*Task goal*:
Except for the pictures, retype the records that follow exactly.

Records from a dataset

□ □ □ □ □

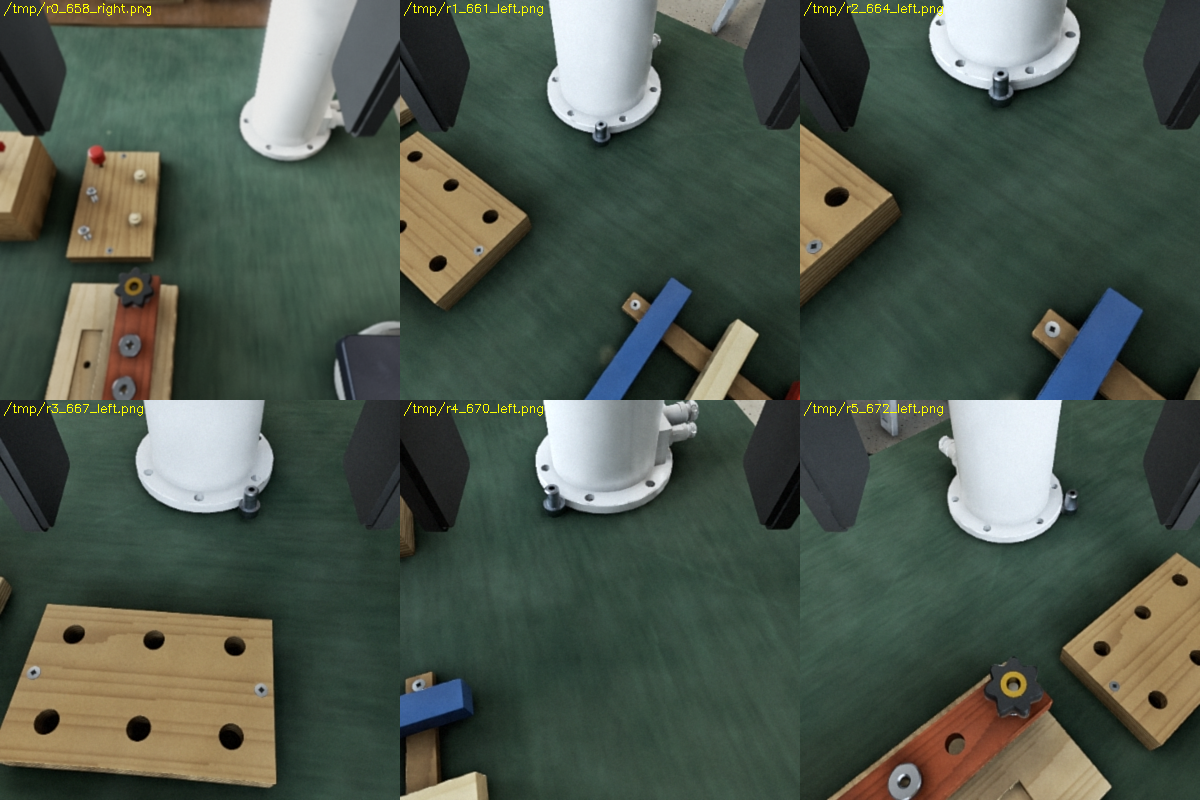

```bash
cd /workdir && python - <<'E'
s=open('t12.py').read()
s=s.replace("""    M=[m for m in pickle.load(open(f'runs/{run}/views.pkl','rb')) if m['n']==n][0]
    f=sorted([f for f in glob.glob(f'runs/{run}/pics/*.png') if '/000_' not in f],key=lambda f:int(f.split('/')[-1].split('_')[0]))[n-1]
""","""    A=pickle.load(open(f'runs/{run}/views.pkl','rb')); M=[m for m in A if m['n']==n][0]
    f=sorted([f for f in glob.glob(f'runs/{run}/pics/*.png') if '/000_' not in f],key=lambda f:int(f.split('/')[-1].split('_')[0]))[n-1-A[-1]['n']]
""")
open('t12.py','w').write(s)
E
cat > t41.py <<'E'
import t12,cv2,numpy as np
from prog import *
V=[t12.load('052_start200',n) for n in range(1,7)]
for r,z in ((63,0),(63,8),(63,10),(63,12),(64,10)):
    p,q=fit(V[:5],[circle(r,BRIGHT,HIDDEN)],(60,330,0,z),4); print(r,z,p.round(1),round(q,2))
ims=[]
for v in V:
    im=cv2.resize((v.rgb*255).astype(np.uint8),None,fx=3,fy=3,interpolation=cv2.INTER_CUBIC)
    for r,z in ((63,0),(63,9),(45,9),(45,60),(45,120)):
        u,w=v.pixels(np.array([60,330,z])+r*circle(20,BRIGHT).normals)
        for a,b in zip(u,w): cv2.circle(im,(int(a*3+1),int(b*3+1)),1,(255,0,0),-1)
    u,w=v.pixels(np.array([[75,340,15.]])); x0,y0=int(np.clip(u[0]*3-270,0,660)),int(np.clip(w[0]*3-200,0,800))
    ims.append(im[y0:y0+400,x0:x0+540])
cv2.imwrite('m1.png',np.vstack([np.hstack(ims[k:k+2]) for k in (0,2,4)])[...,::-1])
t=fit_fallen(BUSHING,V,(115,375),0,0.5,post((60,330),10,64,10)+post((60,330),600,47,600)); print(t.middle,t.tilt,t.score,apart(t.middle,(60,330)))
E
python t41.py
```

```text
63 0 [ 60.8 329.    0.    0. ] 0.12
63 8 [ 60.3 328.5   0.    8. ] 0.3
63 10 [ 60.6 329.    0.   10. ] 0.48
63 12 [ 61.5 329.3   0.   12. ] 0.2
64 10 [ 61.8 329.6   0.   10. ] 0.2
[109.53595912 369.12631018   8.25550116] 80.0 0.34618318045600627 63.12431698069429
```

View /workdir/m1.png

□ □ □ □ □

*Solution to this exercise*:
```bash
cd /workdir && python - <<'E'
s=open('t12.py').read()
s=s.replace("""    M=[m for m in pickle.load(open(f'runs/{run}/views.pkl','rb')) if m['n']==n][0]
    f=sorted([f for f in glob.glob(f'runs/{run}/pics/*.png') if '/000_' not in f],key=lambda f:int(f.split('/')[-1].split('_')[0]))[n-1]
""","""    A=pickle.load(open(f'runs/{run}/views.pkl','rb')); M=[m for m in A if m['n']==n][0]
    f=sorted([f for f in glob.glob(f'runs/{run}/pics/*.png') if '/000_' not in f],key=lambda f:int(f.split('/')[-1].split('_')[0]))[n-1-A[-1]['n']]
""")
open('t12.py','w').write(s)
E
cat > t41.py <<'E'
import t12,cv2,numpy as np
from prog import *
V=[t12.load('052_start200',n) for n in range(1,7)]
for r,z in ((63,0),(63,8),(63,10),(63,12),(64,10)):
    p,q=fit(V[:5],[circle(r,BRIGHT,HIDDEN)],(60,330,0,z),4); print(r,z,p.round(1),round(q,2))
ims=[]
for v in V:
    im=cv2.resize((v.rgb*255).astype(np.uint8),None,fx=3,fy=3,interpolation=cv2.INTER_CUBIC)
    for r,z in ((63,0),(63,9),(45,9),(45,60),(45,120)):
        u,w=v.pixels(np.array([60,330,z])+r*circle(20,BRIGHT).normals)
        for a,b in zip(u,w): cv2.circle(im,(int(a*3+1),int(b*3+1)),1,(255,0,0),-1)
    u,w=v.pixels(np.array([[75,340,15.]])); x0,y0=int(np.clip(u[0]*3-270,0,660)),int(np.clip(w[0]*3-200,0,800))
    ims.append(im[y0:y0+400,x0:x0+540])
cv2.imwrite('m1.png',np.vstack([np.hstack(ims[k:k+2]) for k in (0,2,4)])[...,::-1])
t=fit_fallen(BUSHING,V,(115,375),0,0.5,post((60,330),10,64,10)+post((60,330),600,47,600)); print(t.middle,t.tilt,t.score,apart(t.middle,(60,330)))
E
python t41.py
```

```text
63 0 [ 60.8 329.    0.    0. ] 0.12
63 8 [ 60.3 328.5   0.    8. ] 0.3
63 10 [ 60.6 329.    0.   10. ] 0.48
63 12 [ 61.5 329.3   0.   12. ] 0.2
64 10 [ 61.8 329.6   0.   10. ] 0.2
[109.53595912 369.12631018   8.25550116] 80.0 0.34618318045600627 63.12431698069429
```

View /workdir/m1.png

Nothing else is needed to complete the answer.